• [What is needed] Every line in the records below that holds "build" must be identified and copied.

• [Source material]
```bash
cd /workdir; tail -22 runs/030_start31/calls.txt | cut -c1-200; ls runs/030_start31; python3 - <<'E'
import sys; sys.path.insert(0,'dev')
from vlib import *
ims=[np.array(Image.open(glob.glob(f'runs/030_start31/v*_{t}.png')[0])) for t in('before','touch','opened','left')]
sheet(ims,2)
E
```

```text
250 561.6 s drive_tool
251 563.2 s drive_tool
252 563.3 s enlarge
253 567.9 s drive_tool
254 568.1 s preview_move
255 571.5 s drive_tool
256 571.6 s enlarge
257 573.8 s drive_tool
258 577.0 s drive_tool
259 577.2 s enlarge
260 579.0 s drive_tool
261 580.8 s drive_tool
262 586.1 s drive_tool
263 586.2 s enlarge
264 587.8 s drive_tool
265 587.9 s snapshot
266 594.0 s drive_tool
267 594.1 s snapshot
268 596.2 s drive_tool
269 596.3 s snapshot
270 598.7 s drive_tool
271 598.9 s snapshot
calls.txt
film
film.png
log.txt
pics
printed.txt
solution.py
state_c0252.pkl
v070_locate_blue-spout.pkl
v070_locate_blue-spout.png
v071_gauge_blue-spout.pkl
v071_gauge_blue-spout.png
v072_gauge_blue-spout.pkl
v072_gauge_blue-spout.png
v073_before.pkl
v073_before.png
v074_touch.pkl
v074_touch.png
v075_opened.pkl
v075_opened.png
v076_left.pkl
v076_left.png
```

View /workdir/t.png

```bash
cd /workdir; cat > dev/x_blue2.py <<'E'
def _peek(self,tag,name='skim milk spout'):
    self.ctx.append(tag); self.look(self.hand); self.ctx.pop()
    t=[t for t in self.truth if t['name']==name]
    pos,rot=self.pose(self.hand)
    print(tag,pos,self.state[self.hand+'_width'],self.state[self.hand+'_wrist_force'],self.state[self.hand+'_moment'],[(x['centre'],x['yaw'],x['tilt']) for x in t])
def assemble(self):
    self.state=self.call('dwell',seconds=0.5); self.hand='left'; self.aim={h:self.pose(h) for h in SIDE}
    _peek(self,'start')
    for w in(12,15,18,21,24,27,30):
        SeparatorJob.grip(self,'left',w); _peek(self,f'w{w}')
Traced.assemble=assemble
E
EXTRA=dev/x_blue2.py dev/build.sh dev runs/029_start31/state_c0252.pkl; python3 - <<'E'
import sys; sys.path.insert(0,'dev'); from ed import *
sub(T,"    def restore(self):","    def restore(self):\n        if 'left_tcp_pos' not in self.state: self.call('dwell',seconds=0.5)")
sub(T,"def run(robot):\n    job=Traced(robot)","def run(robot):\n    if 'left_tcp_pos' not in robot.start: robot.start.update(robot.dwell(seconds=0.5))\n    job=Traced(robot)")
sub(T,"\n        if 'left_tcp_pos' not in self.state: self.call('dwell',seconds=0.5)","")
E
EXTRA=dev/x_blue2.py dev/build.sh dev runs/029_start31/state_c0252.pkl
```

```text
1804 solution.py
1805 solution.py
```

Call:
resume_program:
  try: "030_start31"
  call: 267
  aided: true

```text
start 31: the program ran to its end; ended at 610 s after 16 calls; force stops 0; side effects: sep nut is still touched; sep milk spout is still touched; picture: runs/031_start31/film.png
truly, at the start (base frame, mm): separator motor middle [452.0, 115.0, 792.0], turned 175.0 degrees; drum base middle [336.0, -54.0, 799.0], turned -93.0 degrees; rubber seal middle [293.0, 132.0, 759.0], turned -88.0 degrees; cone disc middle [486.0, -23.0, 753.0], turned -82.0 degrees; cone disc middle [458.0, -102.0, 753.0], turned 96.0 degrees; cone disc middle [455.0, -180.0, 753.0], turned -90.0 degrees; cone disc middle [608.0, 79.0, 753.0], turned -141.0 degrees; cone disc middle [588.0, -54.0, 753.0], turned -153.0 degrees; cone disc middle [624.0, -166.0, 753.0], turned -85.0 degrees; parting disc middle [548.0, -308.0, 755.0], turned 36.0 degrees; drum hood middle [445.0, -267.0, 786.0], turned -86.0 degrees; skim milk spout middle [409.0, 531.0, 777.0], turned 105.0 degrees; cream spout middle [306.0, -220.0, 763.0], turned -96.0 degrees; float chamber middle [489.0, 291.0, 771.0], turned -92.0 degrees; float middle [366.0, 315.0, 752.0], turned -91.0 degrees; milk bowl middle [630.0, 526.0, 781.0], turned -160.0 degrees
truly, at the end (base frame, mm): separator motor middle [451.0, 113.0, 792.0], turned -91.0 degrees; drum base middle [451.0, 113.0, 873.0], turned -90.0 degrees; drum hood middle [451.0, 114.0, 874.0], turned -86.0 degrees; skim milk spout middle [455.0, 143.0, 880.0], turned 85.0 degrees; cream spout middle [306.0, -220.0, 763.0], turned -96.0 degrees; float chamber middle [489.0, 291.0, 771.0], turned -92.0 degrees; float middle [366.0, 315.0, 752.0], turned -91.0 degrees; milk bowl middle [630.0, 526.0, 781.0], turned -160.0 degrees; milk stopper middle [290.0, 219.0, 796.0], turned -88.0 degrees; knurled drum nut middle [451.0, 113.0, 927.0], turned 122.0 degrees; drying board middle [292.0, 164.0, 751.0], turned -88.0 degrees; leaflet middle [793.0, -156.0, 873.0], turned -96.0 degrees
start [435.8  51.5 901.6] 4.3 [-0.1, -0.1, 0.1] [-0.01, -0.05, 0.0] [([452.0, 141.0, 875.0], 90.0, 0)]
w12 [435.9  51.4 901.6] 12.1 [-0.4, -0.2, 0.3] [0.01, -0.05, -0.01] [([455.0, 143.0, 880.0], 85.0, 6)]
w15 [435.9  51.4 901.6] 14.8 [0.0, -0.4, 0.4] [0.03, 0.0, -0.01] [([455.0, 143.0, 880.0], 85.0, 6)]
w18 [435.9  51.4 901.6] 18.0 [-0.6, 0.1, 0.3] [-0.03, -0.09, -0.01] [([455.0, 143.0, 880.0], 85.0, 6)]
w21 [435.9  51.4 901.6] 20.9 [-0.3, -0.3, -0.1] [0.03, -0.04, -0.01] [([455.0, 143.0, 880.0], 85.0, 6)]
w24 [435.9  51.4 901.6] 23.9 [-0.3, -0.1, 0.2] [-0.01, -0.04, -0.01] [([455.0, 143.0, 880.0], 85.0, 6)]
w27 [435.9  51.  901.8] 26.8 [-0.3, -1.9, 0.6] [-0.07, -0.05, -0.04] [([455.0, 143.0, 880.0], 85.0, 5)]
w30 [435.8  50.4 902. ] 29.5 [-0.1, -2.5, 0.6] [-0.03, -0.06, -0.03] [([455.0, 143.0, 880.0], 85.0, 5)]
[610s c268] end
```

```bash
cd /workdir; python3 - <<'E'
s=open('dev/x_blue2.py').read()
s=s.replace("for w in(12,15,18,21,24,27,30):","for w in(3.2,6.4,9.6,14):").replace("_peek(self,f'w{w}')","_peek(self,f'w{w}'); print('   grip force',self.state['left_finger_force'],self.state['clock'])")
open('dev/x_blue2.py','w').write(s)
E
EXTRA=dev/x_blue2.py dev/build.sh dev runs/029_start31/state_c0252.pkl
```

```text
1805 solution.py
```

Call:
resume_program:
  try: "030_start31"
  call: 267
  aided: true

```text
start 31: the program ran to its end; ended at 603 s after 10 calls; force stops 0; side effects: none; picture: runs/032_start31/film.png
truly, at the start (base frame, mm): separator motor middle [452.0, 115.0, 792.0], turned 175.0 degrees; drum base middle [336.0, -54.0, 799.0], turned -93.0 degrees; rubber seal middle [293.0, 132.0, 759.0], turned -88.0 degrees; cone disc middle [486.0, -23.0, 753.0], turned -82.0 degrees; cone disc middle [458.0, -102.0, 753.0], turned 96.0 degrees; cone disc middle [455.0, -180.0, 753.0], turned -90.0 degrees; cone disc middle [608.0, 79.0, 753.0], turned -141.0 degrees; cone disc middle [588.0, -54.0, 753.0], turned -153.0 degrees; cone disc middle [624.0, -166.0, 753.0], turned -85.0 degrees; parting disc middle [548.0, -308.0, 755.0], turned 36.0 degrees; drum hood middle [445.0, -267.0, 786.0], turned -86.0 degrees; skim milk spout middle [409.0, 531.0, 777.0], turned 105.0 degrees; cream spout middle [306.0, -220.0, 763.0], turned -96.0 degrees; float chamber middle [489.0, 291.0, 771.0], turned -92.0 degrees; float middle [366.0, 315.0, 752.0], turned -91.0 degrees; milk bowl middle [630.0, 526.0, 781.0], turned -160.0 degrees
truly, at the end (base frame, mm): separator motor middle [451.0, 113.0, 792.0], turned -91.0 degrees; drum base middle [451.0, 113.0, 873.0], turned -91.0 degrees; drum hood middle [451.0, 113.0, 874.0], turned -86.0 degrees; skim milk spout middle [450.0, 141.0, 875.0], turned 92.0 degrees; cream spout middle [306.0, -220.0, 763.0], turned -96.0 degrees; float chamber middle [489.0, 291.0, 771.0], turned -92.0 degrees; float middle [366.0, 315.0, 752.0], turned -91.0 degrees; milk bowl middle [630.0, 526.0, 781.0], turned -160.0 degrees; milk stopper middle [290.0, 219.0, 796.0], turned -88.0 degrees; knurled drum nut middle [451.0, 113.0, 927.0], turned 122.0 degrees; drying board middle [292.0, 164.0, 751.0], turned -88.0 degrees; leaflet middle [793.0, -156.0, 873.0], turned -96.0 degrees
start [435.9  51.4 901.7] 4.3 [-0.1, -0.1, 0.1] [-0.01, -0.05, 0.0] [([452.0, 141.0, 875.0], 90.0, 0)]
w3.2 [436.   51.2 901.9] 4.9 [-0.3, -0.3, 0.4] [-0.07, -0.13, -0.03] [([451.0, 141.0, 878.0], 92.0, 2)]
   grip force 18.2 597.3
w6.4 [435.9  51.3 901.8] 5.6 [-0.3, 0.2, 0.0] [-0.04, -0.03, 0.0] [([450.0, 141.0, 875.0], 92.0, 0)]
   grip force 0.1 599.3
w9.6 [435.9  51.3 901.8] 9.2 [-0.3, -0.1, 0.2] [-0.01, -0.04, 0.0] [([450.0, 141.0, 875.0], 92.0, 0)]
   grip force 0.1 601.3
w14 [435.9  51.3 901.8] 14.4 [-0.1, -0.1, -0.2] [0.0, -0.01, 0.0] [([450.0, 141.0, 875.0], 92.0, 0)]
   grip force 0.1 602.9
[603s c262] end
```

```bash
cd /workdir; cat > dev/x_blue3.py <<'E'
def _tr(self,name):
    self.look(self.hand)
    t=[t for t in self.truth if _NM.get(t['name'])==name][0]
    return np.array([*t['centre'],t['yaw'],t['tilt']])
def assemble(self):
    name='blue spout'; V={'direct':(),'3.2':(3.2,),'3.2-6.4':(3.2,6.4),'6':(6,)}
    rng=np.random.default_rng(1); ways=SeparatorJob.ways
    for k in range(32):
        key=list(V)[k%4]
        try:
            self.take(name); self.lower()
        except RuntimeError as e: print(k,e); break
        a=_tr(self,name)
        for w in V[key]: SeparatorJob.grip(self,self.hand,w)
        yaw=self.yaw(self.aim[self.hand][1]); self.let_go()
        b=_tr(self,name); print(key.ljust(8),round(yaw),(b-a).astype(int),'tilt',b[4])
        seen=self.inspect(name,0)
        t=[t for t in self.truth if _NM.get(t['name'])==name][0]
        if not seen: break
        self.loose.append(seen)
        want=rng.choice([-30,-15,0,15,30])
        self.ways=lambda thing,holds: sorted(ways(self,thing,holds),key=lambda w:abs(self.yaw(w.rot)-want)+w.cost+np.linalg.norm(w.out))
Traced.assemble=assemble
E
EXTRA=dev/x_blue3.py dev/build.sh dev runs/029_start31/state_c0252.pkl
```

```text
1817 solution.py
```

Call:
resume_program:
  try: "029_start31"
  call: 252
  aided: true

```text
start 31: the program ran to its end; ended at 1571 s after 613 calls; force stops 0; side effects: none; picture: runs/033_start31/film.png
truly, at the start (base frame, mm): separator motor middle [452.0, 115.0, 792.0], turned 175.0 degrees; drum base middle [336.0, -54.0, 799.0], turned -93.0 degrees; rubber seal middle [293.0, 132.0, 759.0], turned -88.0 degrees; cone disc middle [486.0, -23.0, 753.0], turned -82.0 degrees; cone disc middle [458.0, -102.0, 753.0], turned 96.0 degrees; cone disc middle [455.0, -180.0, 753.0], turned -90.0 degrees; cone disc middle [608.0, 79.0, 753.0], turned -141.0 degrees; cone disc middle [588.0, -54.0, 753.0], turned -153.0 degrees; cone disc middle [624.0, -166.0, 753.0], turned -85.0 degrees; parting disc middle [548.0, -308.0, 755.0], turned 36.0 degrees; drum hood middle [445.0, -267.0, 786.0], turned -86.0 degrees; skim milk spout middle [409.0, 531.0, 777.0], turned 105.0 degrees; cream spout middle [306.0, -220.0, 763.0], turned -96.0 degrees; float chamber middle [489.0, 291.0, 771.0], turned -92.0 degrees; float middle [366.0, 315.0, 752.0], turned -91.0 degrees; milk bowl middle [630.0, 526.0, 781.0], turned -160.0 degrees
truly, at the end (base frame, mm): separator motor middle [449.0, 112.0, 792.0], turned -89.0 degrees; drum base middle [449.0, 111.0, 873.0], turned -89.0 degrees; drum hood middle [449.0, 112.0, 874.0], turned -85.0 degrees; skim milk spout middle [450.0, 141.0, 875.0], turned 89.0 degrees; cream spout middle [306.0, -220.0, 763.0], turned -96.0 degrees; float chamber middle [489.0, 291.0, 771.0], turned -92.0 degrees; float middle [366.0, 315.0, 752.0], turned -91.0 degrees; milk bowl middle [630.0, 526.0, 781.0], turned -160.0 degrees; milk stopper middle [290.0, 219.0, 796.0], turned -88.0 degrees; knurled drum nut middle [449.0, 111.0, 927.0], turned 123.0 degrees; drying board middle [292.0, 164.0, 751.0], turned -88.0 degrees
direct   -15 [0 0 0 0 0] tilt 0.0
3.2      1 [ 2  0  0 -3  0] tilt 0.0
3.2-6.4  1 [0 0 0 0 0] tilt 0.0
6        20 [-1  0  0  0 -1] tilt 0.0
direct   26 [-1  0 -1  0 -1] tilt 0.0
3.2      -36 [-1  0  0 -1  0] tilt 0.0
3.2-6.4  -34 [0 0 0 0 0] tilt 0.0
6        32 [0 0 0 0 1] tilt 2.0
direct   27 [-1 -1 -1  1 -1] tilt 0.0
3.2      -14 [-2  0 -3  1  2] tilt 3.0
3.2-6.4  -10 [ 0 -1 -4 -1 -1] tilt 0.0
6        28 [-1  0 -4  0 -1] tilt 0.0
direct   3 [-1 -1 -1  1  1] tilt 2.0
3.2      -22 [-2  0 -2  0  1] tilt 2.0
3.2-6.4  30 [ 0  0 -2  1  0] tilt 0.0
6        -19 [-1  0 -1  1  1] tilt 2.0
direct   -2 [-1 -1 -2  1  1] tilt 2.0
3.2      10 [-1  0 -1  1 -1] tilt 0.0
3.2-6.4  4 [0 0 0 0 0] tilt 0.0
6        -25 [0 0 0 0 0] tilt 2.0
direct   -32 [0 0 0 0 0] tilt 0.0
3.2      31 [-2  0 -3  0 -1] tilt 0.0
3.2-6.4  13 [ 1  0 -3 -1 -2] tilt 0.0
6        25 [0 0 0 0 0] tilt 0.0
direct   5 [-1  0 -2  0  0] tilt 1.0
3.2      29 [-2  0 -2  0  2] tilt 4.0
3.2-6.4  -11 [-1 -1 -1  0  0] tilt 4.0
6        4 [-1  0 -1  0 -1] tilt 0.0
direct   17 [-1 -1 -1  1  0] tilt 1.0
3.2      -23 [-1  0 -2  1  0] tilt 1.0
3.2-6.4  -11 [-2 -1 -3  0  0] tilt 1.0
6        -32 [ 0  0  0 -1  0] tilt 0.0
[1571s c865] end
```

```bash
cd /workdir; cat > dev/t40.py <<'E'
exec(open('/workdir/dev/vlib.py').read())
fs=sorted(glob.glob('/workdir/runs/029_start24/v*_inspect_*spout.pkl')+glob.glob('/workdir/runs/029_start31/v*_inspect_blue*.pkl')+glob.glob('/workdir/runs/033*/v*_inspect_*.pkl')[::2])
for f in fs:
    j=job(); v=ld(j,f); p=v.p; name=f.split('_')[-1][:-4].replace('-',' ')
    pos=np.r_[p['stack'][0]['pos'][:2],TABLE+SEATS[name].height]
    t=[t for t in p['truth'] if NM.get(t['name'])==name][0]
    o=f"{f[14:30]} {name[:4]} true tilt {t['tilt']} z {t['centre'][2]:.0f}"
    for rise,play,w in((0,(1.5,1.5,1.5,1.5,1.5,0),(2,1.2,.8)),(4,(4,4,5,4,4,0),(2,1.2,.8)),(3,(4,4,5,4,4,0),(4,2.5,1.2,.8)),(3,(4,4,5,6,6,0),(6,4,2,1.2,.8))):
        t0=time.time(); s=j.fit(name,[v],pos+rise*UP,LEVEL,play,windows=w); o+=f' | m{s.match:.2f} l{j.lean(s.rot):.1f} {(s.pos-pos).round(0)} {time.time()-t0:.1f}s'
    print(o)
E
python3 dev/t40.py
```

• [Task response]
EXTRA=dev/x_blue2.py dev/build.sh dev runs/029_start31/state_c0252.pkl; python3 - <<'E'
EXTRA=dev/x_blue2.py dev/build.sh dev runs/029_start31/state_c0252.pkl
EXTRA=dev/x_blue2.py dev/build.sh dev runs/029_start31/state_c0252.pkl
EXTRA=dev/x_blue3.py dev/build.sh dev runs/029_start31/state_c0252.pkl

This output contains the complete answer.